Prasanna Jayawardene celebrates his century against England, England v Sri Lanka, 1st Test, Cardiff, 2nd day, May 27 2011
Hats off: Prasanna Jayawardene hit a hundred at Cardiff and kept tidily throughout the Tests © Getty Images
Enlarge
Related Links
Teams: England | Sri Lanka

When Kumar Sangakkara - with six days of the tour still to run - delivered a coruscating critique of Sri Lanka's cricket administration in MCC's annual Cowdrey Lecture at Lord's, he appeared to validate the widely held suspicions about the game in his country. The immediate - and predictable - rebuke from sports minister Mahindananda Aluthgamage simply underlined Sangakkara's claims of political interference. But if Aluthgamage's outburst felt poignantly ironic, then the shambolic nature of the Sri Lankan board was reflected by a touring party that was ill-prepared and ill-equipped for their seventh Test trip to England and their first series outside Asia since 2008. Defeat in a disappointingly damp Test series was no great shock, even if the outcome was decided by just two hours of supine Sri Lankan batting in Cardiff. But their loss in the one-day series, having led with two to play, was more surprising, and contrasted sharply with both the 5-0 scorching they had handed England on their previous visit, in 2006, and their status as World Cup runners-up.

There were moments to savour: Tillekeratne Dilshan's stirring 193 at Lord's, Sangakkara's match-saving hundred at Southampton's Rose Bowl - his first Test century in 18 attempts in the UK on probably his last full tour here - and the 21-year-old Dinesh Chandimal's century in the Lord's one-day inter- national. But any flash of individual excellence invariably had to compete for headlines with the politics. And of that there was plenty. Sangakkara, who had resigned the captaincy after the World Cup, shortly before arriving in England, needed his arm twisting to take the reins again when Dilshan fractured his right thumb and missed the Third Test. It was the job no one wanted, but almost everyone seemed to get, and two others temporarily took over: Thilan Samaraweera for the three-day game against Essex, and Thilina Kandamby for the Twenty20 match at Bristol.

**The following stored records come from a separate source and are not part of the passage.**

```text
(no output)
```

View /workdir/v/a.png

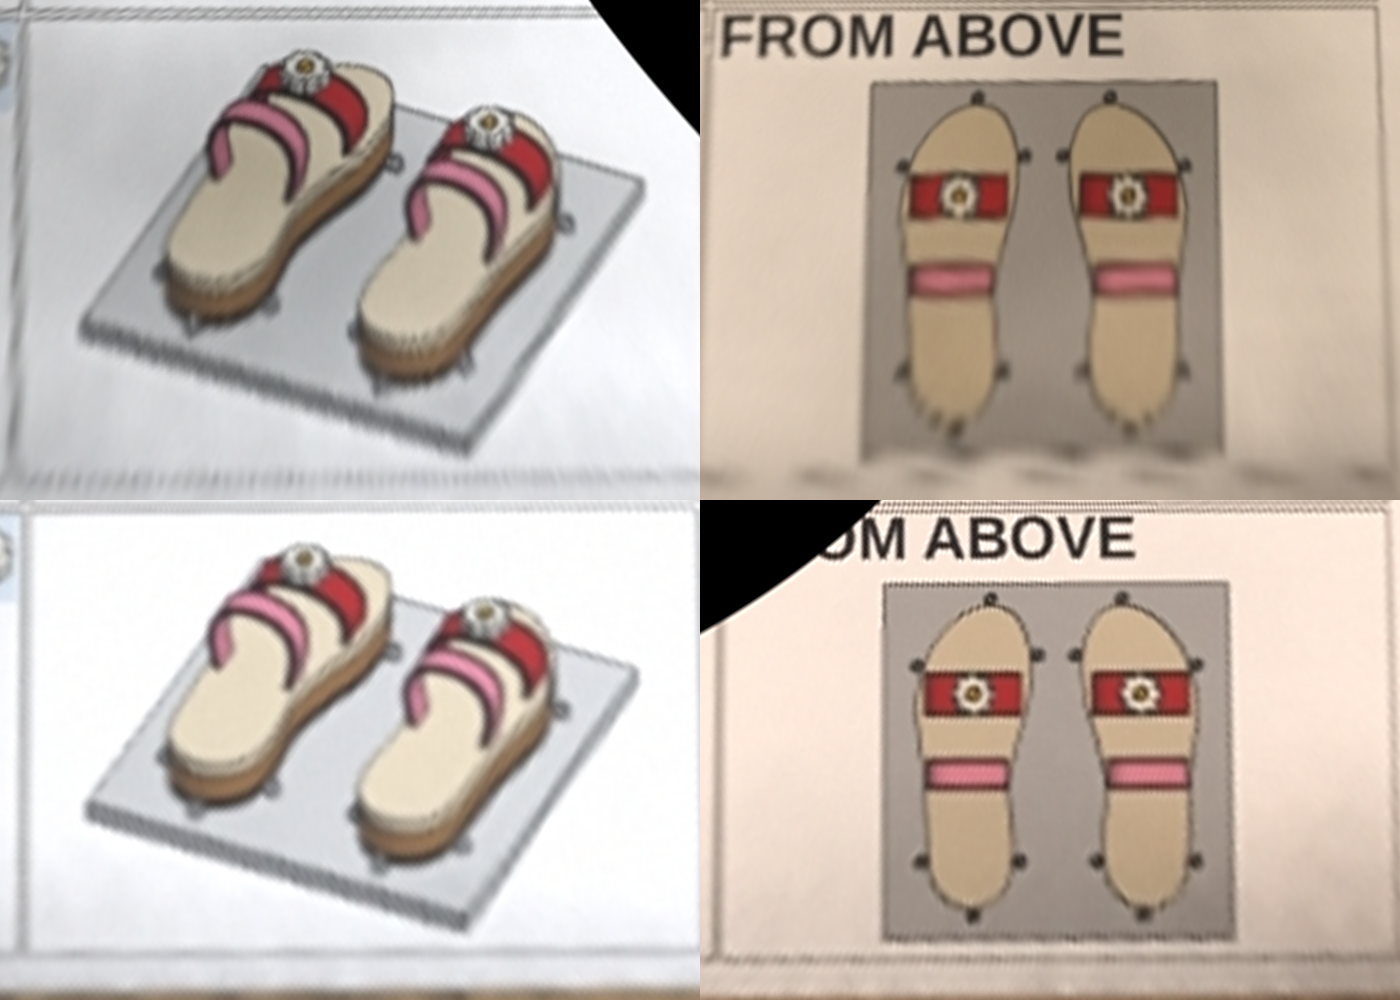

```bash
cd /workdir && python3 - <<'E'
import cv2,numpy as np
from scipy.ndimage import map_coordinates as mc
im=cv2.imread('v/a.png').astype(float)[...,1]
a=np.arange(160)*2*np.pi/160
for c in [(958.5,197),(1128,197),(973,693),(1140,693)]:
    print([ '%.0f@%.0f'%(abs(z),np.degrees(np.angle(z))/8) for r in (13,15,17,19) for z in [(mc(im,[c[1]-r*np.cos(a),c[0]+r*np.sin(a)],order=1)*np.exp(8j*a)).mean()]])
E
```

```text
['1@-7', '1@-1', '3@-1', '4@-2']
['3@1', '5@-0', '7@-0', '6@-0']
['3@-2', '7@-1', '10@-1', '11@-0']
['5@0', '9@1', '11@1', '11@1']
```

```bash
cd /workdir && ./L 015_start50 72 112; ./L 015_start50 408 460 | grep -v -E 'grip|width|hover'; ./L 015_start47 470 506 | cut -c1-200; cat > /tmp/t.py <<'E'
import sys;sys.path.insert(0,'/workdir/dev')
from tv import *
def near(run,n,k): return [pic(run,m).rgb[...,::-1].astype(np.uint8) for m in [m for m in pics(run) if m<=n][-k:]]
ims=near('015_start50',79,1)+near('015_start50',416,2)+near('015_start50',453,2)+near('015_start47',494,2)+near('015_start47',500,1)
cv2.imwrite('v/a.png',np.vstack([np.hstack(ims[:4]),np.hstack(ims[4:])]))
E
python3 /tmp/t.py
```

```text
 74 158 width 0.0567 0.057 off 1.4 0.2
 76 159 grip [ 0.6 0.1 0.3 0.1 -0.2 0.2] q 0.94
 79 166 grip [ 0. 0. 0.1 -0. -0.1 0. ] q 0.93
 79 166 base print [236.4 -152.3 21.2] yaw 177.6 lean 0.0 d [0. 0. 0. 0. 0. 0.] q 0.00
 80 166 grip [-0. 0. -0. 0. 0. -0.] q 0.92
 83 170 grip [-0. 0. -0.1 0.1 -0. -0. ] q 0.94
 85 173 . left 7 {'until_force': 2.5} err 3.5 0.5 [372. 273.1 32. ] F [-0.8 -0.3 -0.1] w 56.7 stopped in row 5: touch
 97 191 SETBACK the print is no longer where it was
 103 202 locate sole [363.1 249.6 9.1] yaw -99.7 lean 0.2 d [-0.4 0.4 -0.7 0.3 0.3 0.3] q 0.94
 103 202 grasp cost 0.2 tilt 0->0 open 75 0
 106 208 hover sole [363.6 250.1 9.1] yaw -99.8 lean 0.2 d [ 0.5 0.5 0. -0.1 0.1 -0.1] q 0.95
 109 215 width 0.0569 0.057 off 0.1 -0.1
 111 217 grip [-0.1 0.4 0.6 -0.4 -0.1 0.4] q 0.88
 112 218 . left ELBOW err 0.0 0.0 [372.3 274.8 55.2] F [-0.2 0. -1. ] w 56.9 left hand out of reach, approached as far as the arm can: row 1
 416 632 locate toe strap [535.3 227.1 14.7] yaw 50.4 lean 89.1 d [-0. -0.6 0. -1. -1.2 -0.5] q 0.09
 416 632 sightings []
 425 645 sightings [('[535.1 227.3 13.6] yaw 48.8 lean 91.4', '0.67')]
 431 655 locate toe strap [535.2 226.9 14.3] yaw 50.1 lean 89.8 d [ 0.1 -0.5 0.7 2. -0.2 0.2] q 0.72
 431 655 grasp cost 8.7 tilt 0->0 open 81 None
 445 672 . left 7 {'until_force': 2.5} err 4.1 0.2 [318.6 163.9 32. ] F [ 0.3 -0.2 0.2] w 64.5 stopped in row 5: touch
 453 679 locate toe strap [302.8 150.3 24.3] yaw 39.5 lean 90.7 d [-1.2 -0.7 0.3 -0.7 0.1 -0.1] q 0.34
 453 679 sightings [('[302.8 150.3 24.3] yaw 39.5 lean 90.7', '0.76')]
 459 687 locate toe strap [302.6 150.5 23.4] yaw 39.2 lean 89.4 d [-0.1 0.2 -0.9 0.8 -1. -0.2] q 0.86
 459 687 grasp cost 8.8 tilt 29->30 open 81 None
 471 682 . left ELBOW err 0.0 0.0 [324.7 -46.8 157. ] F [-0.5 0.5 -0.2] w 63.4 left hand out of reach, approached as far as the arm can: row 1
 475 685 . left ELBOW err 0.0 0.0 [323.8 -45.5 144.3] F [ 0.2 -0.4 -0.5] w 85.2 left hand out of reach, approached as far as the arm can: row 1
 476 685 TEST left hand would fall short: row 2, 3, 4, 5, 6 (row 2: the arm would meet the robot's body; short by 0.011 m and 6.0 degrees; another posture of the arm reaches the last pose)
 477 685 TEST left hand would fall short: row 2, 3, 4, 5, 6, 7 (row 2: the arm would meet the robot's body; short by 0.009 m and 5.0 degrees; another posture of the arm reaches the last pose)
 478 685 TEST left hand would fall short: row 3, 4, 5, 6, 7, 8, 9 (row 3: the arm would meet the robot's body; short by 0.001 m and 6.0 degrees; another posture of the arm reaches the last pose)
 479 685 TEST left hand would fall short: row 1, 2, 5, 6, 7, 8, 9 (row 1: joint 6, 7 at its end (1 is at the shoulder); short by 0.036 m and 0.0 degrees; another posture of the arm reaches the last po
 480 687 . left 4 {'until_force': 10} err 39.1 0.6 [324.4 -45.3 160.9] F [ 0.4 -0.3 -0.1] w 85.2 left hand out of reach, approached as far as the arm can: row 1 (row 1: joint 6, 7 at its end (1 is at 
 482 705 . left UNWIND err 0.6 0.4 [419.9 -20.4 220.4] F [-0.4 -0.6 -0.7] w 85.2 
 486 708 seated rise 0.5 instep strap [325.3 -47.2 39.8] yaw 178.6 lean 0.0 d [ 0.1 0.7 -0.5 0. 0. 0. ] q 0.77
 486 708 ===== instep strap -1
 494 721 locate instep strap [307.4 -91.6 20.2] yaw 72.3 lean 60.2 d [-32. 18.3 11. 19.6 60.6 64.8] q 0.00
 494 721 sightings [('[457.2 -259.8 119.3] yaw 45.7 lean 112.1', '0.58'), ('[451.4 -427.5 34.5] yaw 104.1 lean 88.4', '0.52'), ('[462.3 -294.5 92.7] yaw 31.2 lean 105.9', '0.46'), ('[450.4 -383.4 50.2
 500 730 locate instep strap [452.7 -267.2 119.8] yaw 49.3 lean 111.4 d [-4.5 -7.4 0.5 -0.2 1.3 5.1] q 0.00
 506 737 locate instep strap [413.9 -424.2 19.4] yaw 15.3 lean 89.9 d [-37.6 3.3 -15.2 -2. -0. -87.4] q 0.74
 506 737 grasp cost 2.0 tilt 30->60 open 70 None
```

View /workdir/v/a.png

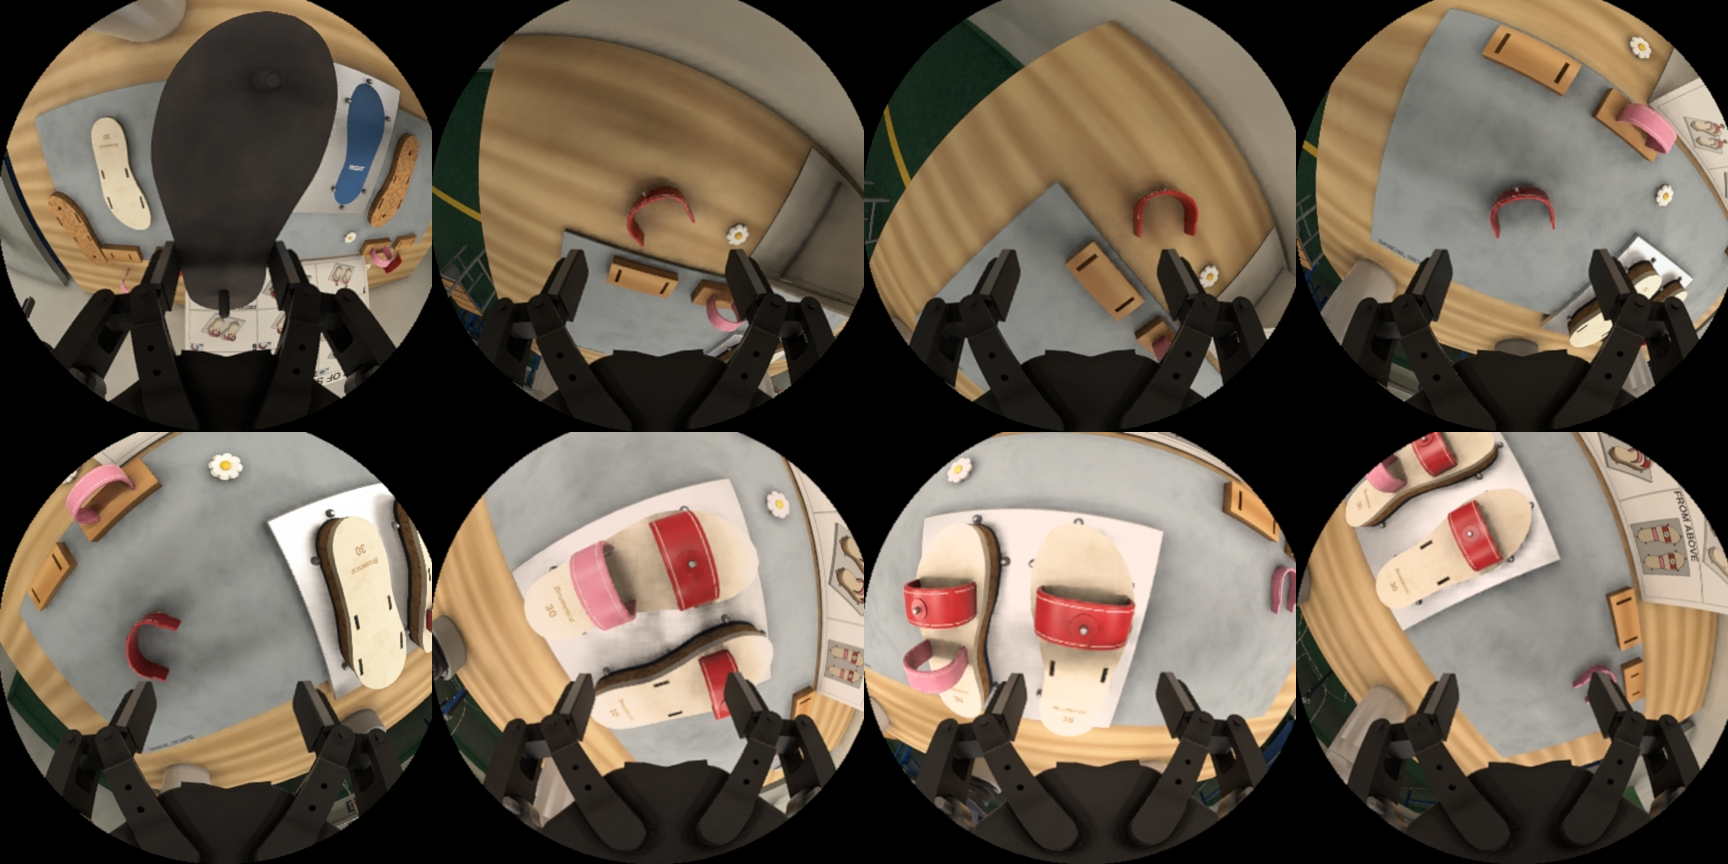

Sri Lanka's cause was not helped by an inexperienced attack. None of their party had taken 100 Test wickets, while their seven specialist bowlers arrived with a total of 282; England's six Test wicket-takers in the series could boast 516. In fact, Sri Lanka's four most prolific bowlers of all time were absent from the Test tour, yet, frustratingly, still active in one arena or another. Muttiah Muralitharan (800 Test wickets) would play Twenty20 for Gloucester- shire; Chaminda Vaas (355) was giving Northamptonshire a head start in the County Championship's second division; Lasith Malinga (101) retired from Tests because of a persistent knee problem, but played in the one-dayers; and Sanath Jayasuriya (98), aged 41 and now a member of parliament, returned in controversial circumstances, granted a last hurrah by his political ally, President Mahinda Rajapakse, in the Twenty20 game and the first one-dayer. There was more political fallout during the one-day series when the government sacked the board's interim committee - a not uncommon occurrence - amid accusations of ticket-touting and outrage at the huge debt (around £9m) incurred after co-hosting the World Cup. All the while, the stench of pre-tour claims made by Hashan Tillekeratne, the former captain and now an opposition MP, that match-fixing had been widespread during his playing days, never quite went away - even if there was no fire to follow the smoke.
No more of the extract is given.